A nation without newspapers? Never happen. Although we are told regularly by television personalities and read it in news magazines with some regularity that newspapers in the near future will no longer be a part of your life. We suspect there is a certain taint of glee in these predictions as they come from sources that have little or no knowledge of the newspaper business or are simply competitors.
Admittedly these are tough times for everyone, not just newspapers, so while some newspapers might fold or merge, so will a lot of banks, auto dealerships, grocery stores and other marginal businesses. Even Starbucks is closing some outlets as people are figuring out that rather than pay $4 for a cup of coffee they can get one at a local café for $1.50 with refills.
But the thought of a country without newspapers is a truly disturbing thought. I was fortunate recently to visit Fidel Castro’s Cuba with a group of American newspaper people and that was some revolution he stirred up. If ignorance is bliss it explains why Cubans are so happy. Well, perhaps “happy” isn’t the word but in the cities we visited they seem to accept their lot in life.
Sadly, they must be the most uninformed people in the western hemisphere because they have no newspapers and there is no freedom of press, despite Castro’s promise to allow just that as soon as the revolution was won. Of course the first thing to go was the newspapers so Cubans have no idea of what is going on in the world around them.
We found no newsstands because there are no real newspapers. No magazines, nothing that might give Cubans a hint of what life is like in other countries. In Santiago, a city of 200,000 people an 8-page tabloid publication is published once a week but it is little more than government propaganda.
There is a national newspaper called “Grama”, named for the boat Castro and his band of revolutionaries sailed in to cross from Mexico to Cuba and launch their eventually successful revolution. But again, it is nothing but propaganda. To print anything else would subject the newspaper to closure.
There are no billboards or signs advertising products or businesses, only pro-government information and promotion the continuing revolution.
One newspaper we attempted to visit declined, explaining that should it allow such a visit it “might get in trouble”. We assume “trouble” would come from the government.
The Santiago newspaper did allow us to visit and it proved interesting but I never figured out why it took all those people to publish and eight-page tabloid.
As I reflected on my impressions on Cuba and particularly the newspapers, I realized Fidel Castro early on learned the power of the press and used it. Once his revolutionary goals were realized, he started closing down newspapers that were critical of his changes and eventually he had a nation without newspapers. He had a nation of “blissfully ignorant” citizens who would lack the information necessary to challenge his government.
It seems to work for him. There were people everywhere. They seemed “content.” They were in the parks, playing chess or checkers, arguing baseball or just smoking and enjoying the sunshine. But no one was reading newspapers. No newspapers in the coffee shops or restaurants. No newspapers at the grocery stores.

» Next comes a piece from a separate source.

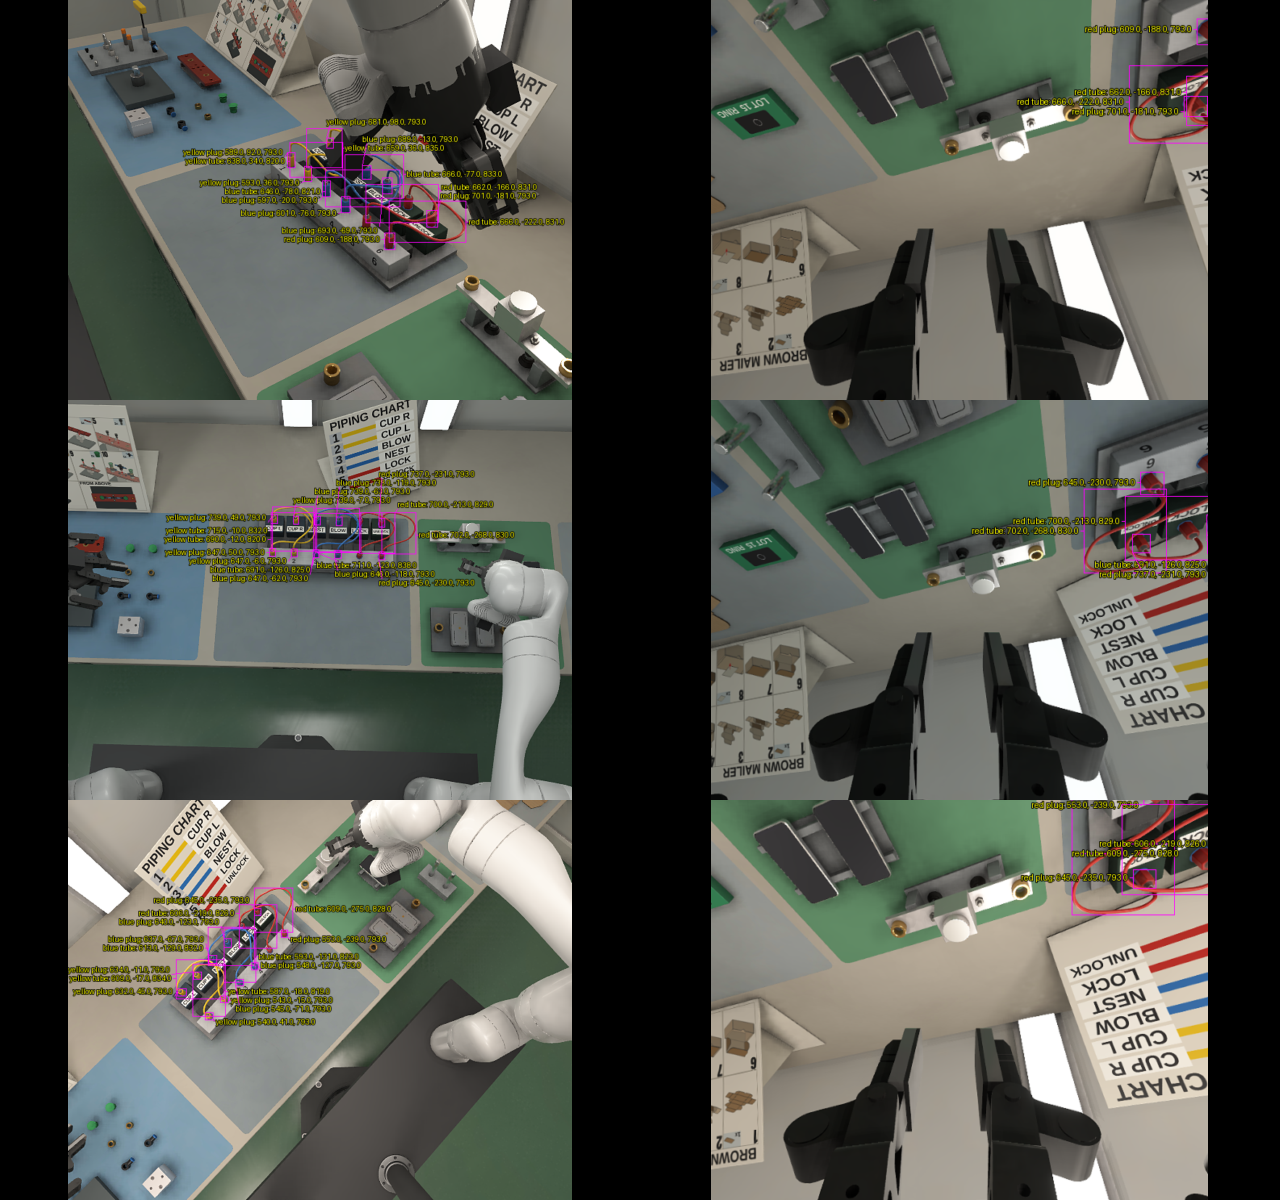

Is that what the television commentators and some writers predict for the United States? What a bleak existence! The politicians would love it. Would readers of the Rio Grande SUN prefer not knowing when their tax dollars are misspent, embezzled, misappropriated or just “lost”? Or when someone in law enforcement crosses the line and is eventually charged with police brutality? Or when their community is finally going to get a new post office?
A book I read recently told in great detail the critical role the American newspapers, all of them weeklies, played in the American revolution in which not one person but a number of men stepped up and won our independence. Rather than establishing a dictatorship in the style of Castro, with the support of the newspapers they established a true democracy which, battered and ill-used, it survives today. It made me proud of my profession. No one can accurately predict the future but I predict we’ll always have newspapers; good ones and bad ones and some great ones. Rather than “blissfully ignorant,” I prefer to be “cranky and enlightened.”